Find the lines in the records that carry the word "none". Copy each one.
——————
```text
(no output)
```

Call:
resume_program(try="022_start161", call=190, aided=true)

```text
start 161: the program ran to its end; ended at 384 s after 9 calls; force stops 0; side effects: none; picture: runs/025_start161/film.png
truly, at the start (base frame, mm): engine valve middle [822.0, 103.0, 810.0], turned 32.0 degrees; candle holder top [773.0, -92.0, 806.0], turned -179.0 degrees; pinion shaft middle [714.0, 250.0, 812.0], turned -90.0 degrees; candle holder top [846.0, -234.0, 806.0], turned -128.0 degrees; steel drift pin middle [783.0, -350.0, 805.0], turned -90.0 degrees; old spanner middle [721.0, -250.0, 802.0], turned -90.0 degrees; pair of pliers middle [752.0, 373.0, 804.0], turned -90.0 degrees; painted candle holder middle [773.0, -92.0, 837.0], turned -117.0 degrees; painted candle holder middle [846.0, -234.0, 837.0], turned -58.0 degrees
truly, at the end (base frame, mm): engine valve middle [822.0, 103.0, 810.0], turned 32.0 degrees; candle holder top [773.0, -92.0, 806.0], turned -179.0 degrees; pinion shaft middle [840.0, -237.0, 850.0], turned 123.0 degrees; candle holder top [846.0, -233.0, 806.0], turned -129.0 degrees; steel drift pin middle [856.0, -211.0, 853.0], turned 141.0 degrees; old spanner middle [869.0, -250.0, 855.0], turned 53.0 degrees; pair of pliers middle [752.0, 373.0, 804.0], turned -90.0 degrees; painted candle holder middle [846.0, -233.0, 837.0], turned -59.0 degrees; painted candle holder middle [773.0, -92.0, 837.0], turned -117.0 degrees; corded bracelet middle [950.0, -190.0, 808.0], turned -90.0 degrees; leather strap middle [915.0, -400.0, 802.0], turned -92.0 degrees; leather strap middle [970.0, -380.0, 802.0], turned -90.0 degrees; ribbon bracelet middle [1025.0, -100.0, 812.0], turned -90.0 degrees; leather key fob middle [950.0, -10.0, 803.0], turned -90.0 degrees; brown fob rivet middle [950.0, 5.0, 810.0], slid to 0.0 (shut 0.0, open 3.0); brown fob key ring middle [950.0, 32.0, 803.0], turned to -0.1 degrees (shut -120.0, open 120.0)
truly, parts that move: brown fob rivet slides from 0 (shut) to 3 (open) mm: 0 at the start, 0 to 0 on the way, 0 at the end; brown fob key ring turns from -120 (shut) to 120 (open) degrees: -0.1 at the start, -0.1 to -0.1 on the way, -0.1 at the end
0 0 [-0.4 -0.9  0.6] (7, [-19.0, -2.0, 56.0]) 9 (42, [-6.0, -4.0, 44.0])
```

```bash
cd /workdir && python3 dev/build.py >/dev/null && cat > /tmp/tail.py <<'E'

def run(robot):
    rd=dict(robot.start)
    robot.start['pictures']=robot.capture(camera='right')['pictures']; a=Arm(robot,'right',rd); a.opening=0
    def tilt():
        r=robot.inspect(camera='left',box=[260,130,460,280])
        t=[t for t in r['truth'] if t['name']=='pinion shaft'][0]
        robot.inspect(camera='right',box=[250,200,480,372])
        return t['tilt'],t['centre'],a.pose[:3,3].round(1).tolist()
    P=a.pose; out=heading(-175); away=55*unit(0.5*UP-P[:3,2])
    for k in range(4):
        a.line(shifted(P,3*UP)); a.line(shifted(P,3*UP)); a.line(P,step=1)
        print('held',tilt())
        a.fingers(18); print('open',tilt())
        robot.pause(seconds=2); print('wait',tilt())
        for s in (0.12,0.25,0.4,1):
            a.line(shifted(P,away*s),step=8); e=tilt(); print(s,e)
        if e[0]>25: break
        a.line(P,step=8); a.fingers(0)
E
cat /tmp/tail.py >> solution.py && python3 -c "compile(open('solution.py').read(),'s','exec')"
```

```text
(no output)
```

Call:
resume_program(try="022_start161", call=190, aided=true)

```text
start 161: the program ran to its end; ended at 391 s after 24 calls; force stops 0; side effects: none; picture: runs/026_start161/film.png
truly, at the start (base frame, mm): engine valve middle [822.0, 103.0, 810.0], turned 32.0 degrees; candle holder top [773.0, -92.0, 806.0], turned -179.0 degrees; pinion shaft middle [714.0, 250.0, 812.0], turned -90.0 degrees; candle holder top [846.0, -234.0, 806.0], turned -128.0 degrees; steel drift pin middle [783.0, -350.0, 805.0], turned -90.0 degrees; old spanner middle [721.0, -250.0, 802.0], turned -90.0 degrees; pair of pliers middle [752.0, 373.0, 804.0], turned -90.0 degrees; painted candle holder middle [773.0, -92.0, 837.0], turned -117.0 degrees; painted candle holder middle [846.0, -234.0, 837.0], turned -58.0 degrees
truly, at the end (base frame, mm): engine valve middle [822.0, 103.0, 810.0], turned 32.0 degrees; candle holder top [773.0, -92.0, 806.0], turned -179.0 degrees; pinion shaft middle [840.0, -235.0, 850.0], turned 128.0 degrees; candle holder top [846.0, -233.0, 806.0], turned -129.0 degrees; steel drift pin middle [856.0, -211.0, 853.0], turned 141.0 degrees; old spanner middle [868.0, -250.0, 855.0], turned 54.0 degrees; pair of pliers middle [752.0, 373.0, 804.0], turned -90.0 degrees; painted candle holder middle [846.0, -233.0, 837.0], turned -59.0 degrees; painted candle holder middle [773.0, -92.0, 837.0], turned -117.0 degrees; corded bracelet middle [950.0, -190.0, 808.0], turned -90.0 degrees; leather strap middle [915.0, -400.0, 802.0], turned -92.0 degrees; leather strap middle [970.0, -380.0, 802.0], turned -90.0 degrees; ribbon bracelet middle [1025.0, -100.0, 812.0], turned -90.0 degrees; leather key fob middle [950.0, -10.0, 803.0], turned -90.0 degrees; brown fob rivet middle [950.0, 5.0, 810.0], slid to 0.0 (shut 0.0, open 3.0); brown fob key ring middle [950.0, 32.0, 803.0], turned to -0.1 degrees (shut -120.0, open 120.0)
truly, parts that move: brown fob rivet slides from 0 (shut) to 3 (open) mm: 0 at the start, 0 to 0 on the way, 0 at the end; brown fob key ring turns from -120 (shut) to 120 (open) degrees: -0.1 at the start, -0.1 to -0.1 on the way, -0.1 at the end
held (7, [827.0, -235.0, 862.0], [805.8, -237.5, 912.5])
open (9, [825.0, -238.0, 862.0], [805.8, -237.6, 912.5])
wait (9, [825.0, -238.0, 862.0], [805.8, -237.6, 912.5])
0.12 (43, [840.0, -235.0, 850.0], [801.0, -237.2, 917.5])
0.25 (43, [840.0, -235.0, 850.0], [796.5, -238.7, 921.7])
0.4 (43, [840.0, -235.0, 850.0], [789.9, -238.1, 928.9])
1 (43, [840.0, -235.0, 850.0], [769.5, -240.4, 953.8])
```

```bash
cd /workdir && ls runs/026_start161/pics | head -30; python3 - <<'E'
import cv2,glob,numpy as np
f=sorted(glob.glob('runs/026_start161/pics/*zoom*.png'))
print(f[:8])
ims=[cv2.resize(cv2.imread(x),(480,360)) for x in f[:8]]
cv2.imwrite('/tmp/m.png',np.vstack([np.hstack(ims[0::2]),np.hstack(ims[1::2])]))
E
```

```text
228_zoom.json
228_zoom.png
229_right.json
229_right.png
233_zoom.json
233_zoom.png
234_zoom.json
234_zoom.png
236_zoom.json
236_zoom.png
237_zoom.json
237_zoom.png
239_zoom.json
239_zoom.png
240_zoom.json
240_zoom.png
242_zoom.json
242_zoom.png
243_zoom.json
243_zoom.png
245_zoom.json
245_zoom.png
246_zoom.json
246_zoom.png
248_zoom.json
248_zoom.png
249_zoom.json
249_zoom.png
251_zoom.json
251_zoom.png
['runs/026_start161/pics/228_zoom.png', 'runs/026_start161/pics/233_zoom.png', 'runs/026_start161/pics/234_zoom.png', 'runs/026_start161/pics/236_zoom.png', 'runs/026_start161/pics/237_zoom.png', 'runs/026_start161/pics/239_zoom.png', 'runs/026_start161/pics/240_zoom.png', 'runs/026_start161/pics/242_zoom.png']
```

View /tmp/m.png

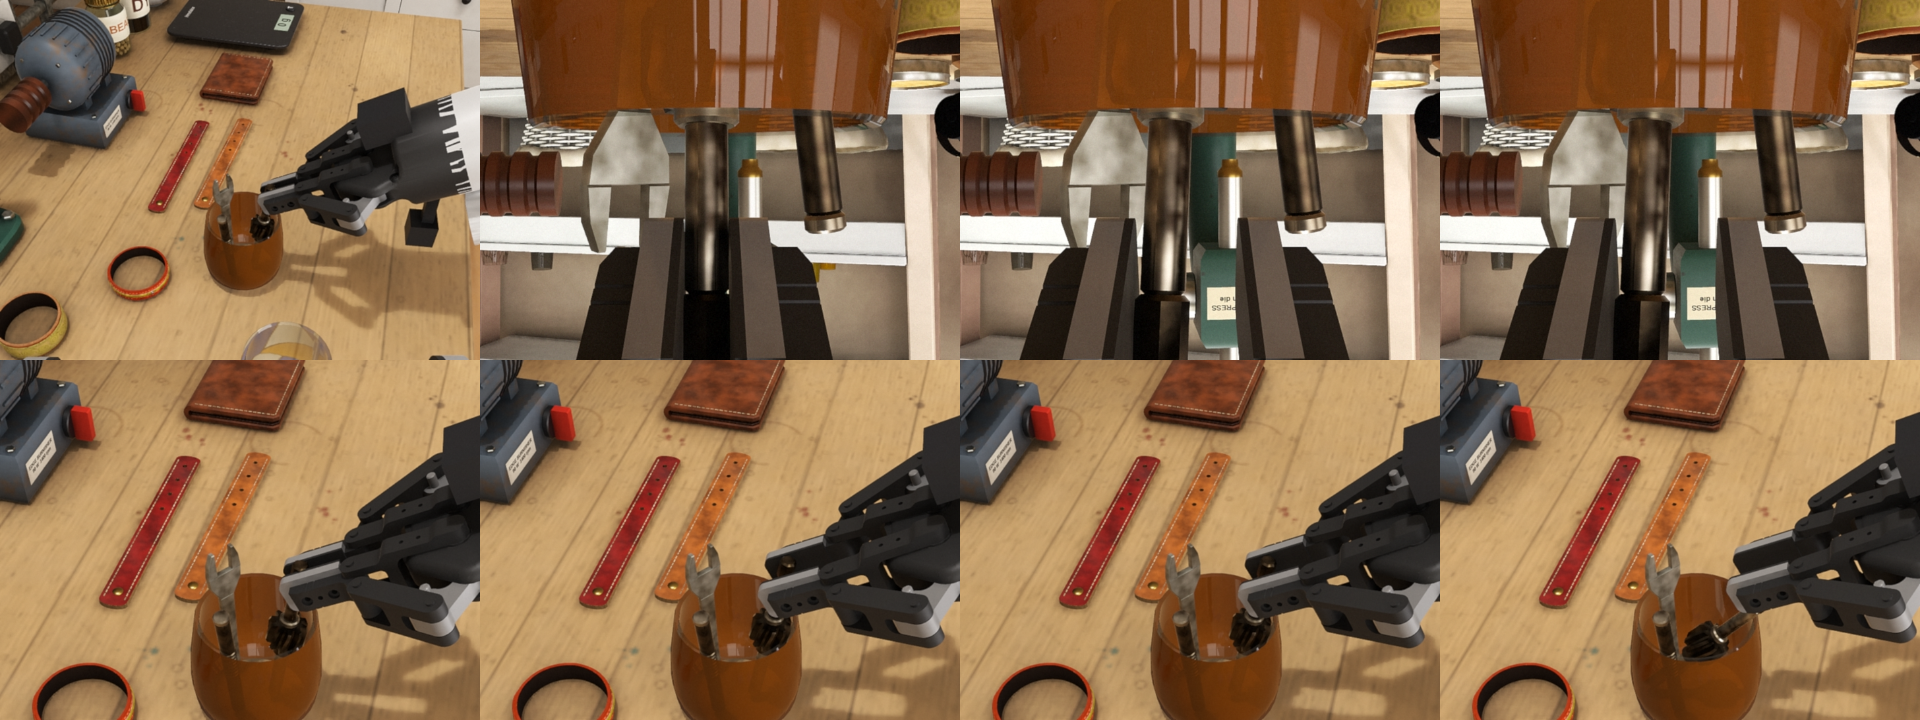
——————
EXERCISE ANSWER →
start 161: the program ran to its end; ended at 384 s after 9 calls; force stops 0; side effects: none; picture: runs/025_start161/film.png
start 161: the program ran to its end; ended at 391 s after 24 calls; force stops 0; side effects: none; picture: runs/026_start161/film.png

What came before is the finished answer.